MEDIA SELAYAR. Anggota Komisi II DPR dari Fraksi PDI Perjuangan (PDIP) Hugua mengusulkan agar praktik money politics atau politik uang dalam pemilihan umum dilegalkan dengan batasan tertentu di Peraturan KPU (PKPU).
Hal itu disampaikan Hugua dalam rapat kerja antara Komisi II DPR dengan KPU, Badan Pengawas Pemilu (Bawaslu), Dewan Kehormatan Penyelenggaraan Pemilu (DKPP), dan Kementerian Dalam Negeri (Kemendagri) di Kompleks Parlemen, Rabu (15/5/2024).
"Bahasa kualitas pemilu ini kan pertama begini, tidak kah kita pikir money politics dilegalkan saja di PKPU dengan batasan tertentu? Karena money politics ini keniscayaan," kata Hugua.
Dengan kondisi politik saat ini, kata dia, tidak akan ada masyarakat yang memilih calon apabila tidak memberikan uang ketika kampanye pemilu.
"Kita juga tidak money politik, tidak ada yang pilih.

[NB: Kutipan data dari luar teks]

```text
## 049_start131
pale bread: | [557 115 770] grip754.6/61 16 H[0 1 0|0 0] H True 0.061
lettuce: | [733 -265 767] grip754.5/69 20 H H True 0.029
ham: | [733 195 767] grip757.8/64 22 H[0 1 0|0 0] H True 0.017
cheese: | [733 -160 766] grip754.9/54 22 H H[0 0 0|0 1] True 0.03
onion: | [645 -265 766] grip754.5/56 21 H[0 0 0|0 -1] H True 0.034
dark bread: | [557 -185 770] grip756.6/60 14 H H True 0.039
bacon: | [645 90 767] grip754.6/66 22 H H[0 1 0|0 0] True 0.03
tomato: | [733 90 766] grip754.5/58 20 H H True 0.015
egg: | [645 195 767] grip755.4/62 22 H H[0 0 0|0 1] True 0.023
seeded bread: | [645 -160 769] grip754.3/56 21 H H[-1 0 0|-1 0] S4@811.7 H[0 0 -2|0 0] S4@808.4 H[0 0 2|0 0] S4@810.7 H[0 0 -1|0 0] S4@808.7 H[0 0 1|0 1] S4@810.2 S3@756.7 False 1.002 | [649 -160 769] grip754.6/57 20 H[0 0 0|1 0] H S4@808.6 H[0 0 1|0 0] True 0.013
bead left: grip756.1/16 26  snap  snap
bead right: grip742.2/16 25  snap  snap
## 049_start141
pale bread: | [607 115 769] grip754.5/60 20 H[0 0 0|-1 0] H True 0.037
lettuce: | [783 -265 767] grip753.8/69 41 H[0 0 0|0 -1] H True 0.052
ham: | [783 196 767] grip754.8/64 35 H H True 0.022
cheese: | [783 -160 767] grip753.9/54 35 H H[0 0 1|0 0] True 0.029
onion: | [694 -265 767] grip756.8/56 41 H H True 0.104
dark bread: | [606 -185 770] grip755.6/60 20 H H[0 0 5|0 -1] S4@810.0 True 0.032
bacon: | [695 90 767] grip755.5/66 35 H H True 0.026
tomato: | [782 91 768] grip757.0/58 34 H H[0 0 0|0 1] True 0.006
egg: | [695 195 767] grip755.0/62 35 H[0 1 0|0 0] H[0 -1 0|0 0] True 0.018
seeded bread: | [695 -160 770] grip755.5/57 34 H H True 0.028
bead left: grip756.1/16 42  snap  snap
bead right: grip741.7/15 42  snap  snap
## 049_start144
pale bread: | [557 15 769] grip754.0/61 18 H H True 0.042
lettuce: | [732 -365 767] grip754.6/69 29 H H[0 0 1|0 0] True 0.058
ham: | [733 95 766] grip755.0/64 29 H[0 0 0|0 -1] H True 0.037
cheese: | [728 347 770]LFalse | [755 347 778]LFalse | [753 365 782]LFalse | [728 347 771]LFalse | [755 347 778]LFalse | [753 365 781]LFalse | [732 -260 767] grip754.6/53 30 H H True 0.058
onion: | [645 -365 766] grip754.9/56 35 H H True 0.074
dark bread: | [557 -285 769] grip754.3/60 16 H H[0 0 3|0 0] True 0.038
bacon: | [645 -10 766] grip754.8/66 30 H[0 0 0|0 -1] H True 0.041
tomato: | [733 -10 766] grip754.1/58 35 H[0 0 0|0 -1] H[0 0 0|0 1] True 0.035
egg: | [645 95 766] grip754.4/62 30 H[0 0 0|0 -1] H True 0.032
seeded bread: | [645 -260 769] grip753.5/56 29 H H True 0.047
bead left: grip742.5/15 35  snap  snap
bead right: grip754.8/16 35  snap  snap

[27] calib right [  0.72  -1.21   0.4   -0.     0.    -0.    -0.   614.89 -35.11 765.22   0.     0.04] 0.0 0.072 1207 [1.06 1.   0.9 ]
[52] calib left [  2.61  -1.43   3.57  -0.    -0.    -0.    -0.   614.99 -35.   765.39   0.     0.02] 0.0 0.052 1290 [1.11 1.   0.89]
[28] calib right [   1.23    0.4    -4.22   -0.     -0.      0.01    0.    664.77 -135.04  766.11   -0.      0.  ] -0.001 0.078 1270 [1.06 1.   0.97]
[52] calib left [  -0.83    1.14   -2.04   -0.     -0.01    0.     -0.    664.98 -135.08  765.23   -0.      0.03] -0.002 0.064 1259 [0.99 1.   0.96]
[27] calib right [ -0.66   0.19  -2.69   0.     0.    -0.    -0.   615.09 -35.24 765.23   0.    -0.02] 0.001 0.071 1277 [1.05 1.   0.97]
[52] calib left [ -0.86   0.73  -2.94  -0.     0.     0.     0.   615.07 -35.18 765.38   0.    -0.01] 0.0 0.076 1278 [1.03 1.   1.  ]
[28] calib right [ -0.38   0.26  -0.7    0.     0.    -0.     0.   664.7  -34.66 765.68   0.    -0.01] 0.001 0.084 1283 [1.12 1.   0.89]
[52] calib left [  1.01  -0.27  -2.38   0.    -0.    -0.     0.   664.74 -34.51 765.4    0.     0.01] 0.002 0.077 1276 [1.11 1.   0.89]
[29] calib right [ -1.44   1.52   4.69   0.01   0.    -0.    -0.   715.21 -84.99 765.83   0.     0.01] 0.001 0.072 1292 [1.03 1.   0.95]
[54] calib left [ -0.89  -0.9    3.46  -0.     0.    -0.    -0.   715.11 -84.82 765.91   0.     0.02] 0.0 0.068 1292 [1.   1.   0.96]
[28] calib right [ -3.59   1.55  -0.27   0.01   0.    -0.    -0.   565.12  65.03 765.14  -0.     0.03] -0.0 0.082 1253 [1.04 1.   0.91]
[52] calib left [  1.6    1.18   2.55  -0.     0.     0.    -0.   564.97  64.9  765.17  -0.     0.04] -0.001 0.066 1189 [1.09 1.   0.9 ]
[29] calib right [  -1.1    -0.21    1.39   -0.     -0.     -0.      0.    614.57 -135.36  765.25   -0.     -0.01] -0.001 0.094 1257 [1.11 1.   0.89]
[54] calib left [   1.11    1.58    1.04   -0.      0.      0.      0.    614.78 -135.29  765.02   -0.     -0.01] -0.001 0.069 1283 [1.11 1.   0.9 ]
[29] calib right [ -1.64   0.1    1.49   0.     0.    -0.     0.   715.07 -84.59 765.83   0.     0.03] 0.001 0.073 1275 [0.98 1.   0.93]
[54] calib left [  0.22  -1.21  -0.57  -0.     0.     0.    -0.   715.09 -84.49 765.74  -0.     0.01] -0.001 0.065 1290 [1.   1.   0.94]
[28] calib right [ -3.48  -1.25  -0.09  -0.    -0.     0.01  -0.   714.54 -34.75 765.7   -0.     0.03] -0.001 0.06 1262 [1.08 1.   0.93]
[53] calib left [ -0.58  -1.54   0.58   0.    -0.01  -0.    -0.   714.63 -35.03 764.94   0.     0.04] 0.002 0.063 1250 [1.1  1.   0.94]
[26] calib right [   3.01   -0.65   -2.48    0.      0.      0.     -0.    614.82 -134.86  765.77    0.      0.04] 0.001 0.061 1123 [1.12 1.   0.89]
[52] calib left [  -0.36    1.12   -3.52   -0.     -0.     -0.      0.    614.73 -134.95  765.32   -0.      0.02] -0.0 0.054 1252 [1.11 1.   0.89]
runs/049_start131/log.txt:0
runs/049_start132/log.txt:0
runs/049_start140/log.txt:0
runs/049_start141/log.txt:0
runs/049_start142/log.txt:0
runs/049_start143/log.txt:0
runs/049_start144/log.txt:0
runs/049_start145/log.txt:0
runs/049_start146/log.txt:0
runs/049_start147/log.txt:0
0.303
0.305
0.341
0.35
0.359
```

Tidak ada yang pilih dimasyarakat," ucap Hugua.
Praktik politik seperti itu sudah menjadi ekosistem di Indonesia. Kendati demikian, Hugua menjelaskan harus ada batasan politik uang yang boleh digunakan oleh peserta pemilu.
"Jadi kalau PKPU ini, istilah money politik dengan cost politik coba dipertegas dan bahasanya dilegalkan saja, batas berapa. Sehingga Bawaslu juga tahu bahwa kalau money politik batas ini, ya, harus disemprit," kata Mantan Bupati Wakatobi dua periode ini, tahun 2006-2016.
Sehingga, menurut Hugua, pemilu tidak hanya dimenangkan oleh orang yang memiliki banyak uang saja.
"Sebab kalau barang ini tidak dilegalkan, kita kucing-kucingan terus, yang akan pemenang ke depan adalah para saudagar. Jadi pertarungan para saudagar, bukan lagi pertarungan para politisi dan negarawan," jelas Hugua.
Hugua menjelaskan, jika politik uang dilegalkan dengan batasan tertentu maka Bawaslu akan tahu kapan bergerak dan menindak peserta pemilu yang gunakan politik uang dengan nilai tak wajar.
"Jadi sebaiknya kita legalkan saja dengan batasan tertentu. kita legalkan misalkan maksimal Rp20 ribu atau Rp50 ribu atau Rp1 juta atau Rp5 juta," imbuhnya.
Dia pun turut melempar usul untuk mengganti istilah money politik itu dengan sebutan lain seperti cost politics di dalam peraturan.
Dia juga meminta pihak yang berkepentingan seperti penyelenggaraan pemilu dan parlemen segera memberikan pembelajaran politik ke masyarakat terkait politik uang. Jika tidak maka dikhawatirkan penyelenggaraan Pilkada 2024 akan penuh dengan politik uang yang tidak wajar.
Merespons pernyataan itu, Ketua Komisi II DPR Ahmad Doli Kurnia menyatakan pihaknya tidak melegalkan politik uang dalam pemilu.
“Kita nggak melegalkan, kita anti-moral hazard pemilu anti money politic. Makanya tadi saya katakan itu nanti akan masuk dalam rapat evaluasi yang sekarang siang nanti. Kita akan evaluasi secara menyeluruh tentang masalah kepemiluan kita semua,” ujarnya. (*).